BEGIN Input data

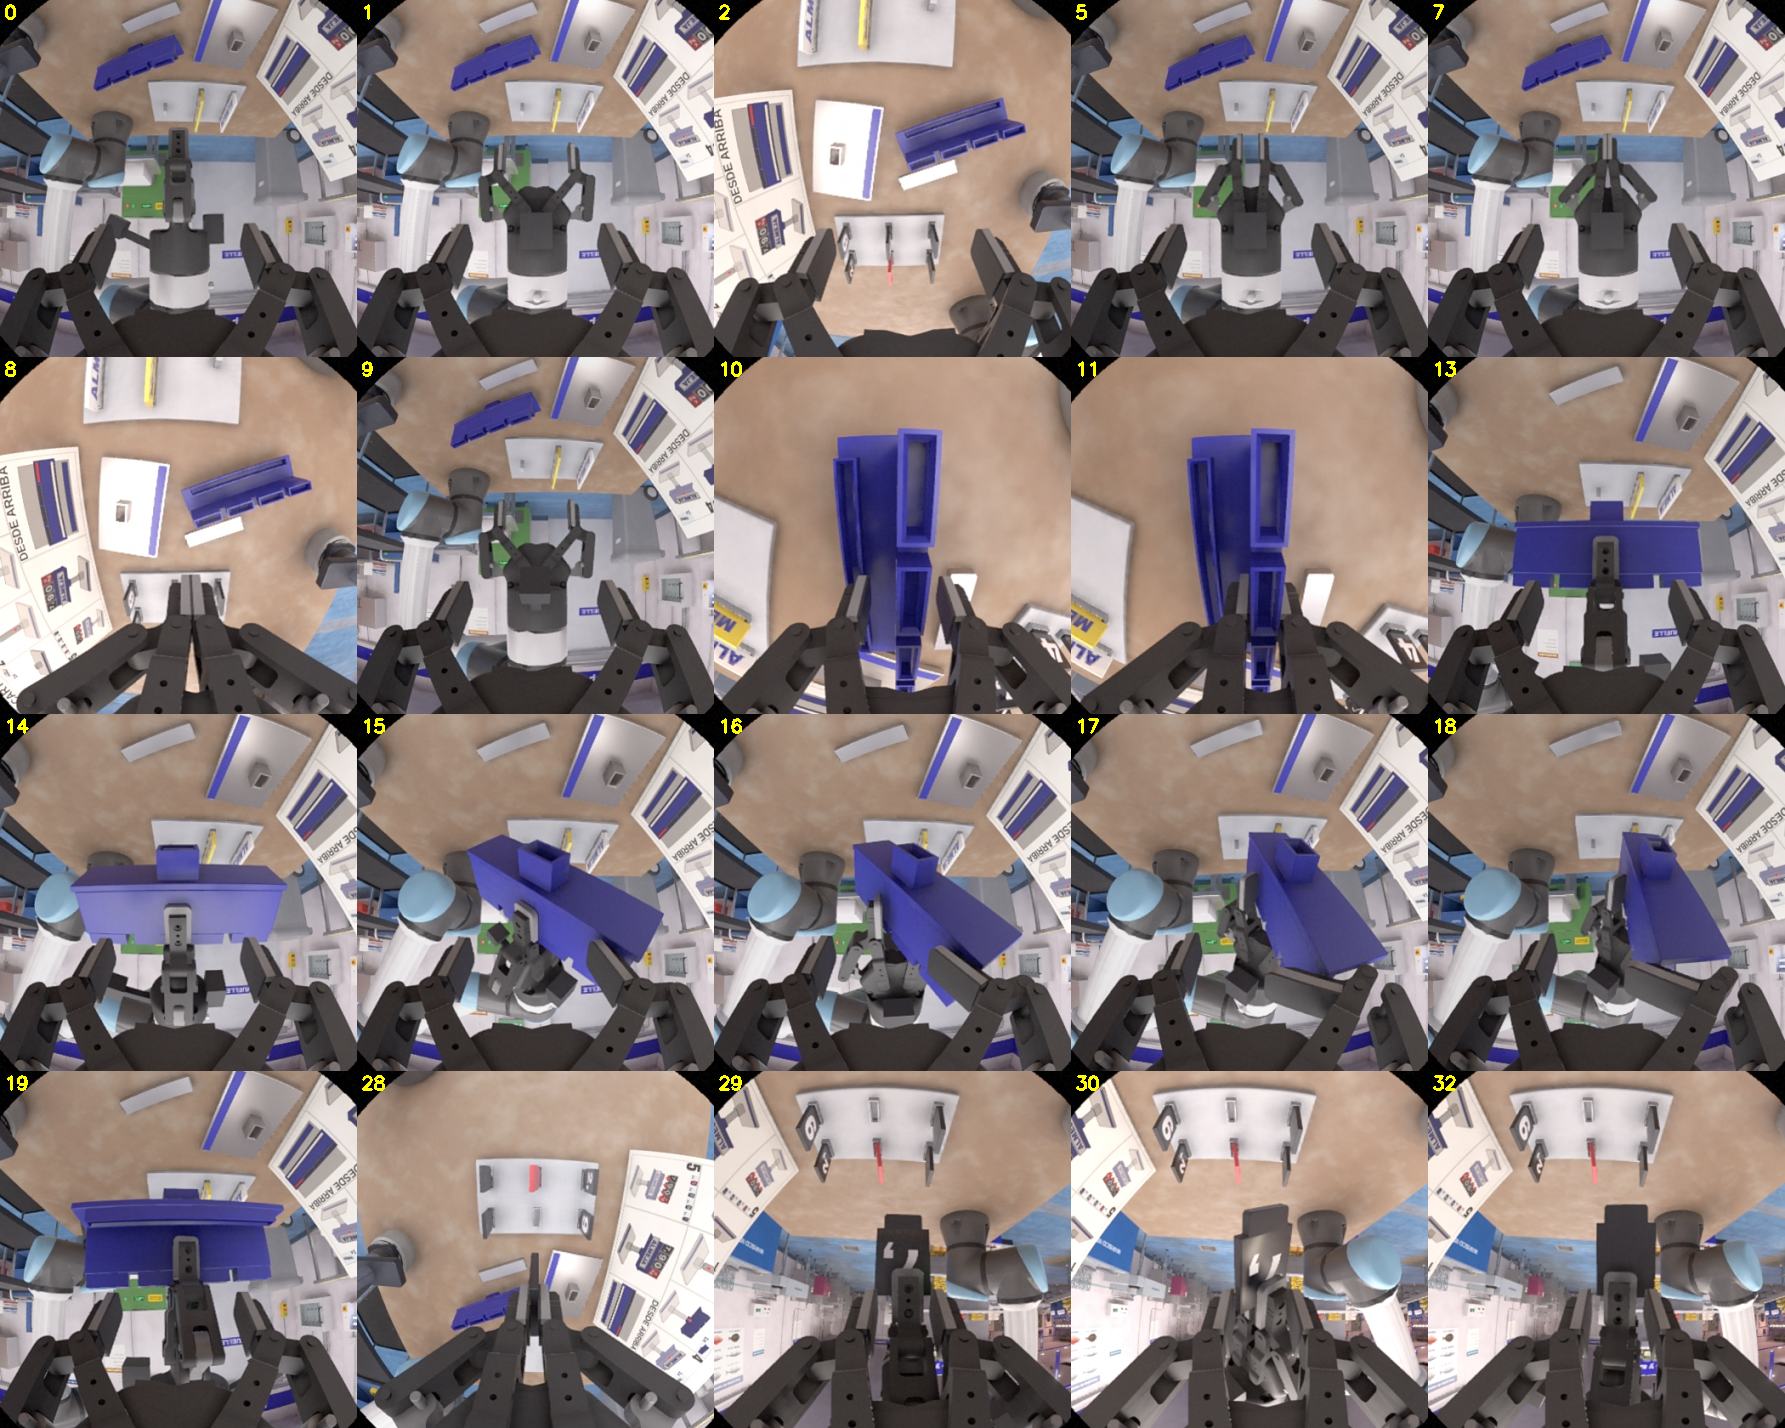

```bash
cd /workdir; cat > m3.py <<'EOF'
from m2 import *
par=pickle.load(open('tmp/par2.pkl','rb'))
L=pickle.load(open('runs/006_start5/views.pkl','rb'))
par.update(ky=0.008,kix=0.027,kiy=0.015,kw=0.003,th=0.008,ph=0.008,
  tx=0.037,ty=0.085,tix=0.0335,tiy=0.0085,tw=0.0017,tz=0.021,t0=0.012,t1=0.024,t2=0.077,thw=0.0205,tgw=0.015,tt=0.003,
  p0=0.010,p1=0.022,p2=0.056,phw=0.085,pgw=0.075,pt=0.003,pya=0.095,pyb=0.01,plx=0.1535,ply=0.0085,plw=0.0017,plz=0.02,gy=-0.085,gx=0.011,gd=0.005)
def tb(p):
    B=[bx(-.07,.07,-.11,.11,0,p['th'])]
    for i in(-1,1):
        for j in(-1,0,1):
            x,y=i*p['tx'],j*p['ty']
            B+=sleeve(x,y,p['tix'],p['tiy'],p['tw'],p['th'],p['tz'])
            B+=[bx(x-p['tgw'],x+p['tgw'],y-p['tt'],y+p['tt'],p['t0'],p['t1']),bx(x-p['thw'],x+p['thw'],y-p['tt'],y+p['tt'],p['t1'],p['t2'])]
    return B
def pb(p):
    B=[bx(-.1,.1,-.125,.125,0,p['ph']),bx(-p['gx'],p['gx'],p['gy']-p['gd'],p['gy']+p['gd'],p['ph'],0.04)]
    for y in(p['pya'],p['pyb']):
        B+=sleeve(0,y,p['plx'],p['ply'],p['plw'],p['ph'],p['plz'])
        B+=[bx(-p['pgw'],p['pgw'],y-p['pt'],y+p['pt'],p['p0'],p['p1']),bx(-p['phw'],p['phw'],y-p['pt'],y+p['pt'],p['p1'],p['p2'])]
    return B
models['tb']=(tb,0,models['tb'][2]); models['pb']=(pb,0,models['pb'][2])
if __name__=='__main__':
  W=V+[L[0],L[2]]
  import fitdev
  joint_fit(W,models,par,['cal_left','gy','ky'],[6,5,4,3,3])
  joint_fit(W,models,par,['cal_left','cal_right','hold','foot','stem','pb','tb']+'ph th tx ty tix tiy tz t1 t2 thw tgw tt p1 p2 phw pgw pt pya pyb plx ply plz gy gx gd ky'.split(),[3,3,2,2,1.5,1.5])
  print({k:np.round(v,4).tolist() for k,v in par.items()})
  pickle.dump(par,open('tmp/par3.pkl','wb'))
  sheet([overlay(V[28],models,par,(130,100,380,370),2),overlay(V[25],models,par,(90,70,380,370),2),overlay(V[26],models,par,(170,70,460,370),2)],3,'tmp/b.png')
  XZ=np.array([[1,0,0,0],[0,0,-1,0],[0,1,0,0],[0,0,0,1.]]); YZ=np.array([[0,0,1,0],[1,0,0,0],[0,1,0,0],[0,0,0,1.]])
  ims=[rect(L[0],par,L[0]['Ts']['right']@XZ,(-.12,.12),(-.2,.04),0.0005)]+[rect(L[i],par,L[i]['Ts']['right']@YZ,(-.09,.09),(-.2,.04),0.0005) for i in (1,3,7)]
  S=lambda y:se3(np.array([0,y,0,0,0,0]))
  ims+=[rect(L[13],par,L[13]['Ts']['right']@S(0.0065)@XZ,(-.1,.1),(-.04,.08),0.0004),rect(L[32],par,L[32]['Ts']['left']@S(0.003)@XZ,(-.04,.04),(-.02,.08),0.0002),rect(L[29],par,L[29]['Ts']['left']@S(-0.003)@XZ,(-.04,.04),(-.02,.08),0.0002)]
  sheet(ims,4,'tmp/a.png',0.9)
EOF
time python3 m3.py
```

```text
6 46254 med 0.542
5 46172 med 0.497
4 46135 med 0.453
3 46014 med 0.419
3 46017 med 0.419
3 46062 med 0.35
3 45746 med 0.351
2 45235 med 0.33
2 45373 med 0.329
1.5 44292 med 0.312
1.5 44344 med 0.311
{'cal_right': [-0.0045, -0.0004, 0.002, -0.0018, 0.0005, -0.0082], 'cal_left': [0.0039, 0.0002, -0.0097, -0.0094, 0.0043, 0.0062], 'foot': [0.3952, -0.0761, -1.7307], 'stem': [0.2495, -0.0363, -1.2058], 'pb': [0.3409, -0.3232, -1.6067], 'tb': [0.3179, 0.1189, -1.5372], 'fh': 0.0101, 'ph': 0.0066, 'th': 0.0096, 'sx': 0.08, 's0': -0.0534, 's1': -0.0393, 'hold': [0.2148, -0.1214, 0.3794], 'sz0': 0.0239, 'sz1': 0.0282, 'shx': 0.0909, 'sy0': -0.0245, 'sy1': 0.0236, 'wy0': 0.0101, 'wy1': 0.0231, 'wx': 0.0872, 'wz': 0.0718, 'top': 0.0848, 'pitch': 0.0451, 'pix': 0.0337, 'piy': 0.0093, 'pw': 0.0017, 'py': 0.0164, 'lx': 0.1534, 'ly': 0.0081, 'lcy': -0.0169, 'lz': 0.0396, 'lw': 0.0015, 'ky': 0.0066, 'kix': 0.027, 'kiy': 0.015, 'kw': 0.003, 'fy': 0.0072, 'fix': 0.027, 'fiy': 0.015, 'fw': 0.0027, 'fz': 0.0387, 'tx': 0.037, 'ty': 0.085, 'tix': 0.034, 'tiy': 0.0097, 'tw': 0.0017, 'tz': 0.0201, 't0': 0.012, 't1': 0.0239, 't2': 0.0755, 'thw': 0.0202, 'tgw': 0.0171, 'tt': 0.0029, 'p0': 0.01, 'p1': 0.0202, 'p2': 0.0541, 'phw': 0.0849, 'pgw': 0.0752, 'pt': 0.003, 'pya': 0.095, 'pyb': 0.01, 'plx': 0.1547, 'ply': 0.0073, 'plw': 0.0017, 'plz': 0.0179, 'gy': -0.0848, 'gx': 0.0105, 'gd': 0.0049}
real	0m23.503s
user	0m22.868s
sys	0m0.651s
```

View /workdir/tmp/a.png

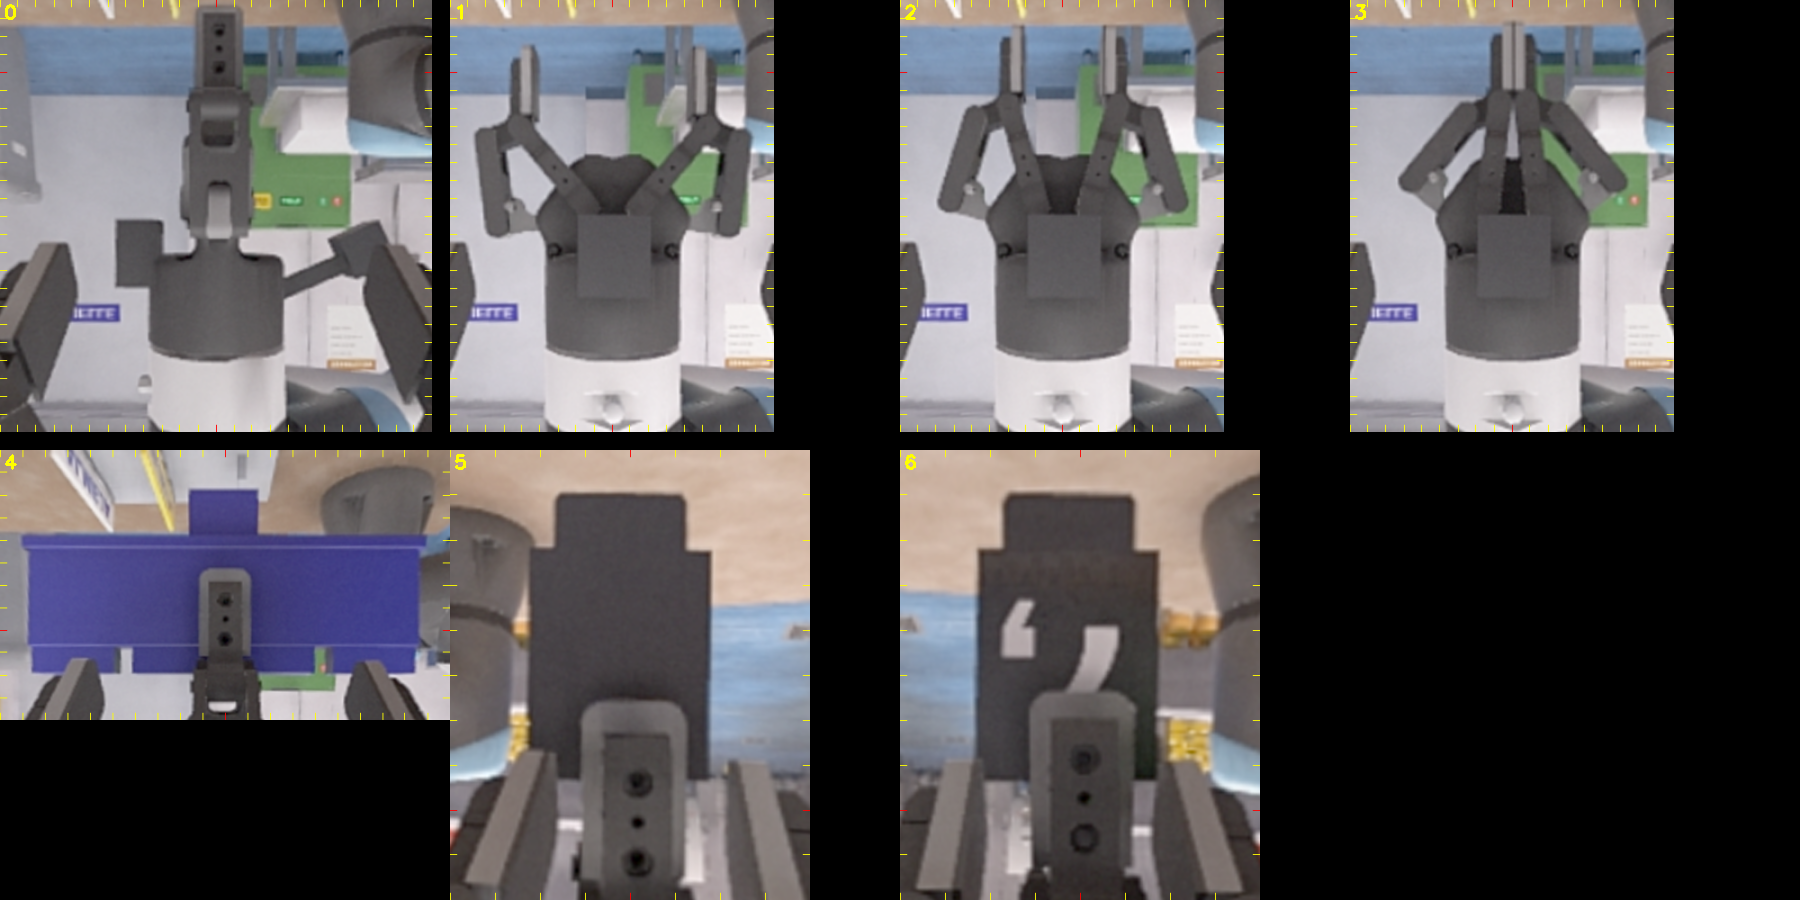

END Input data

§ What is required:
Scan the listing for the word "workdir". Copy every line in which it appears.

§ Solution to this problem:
cd /workdir; cat > m3.py <<'EOF'
View /workdir/tmp/a.png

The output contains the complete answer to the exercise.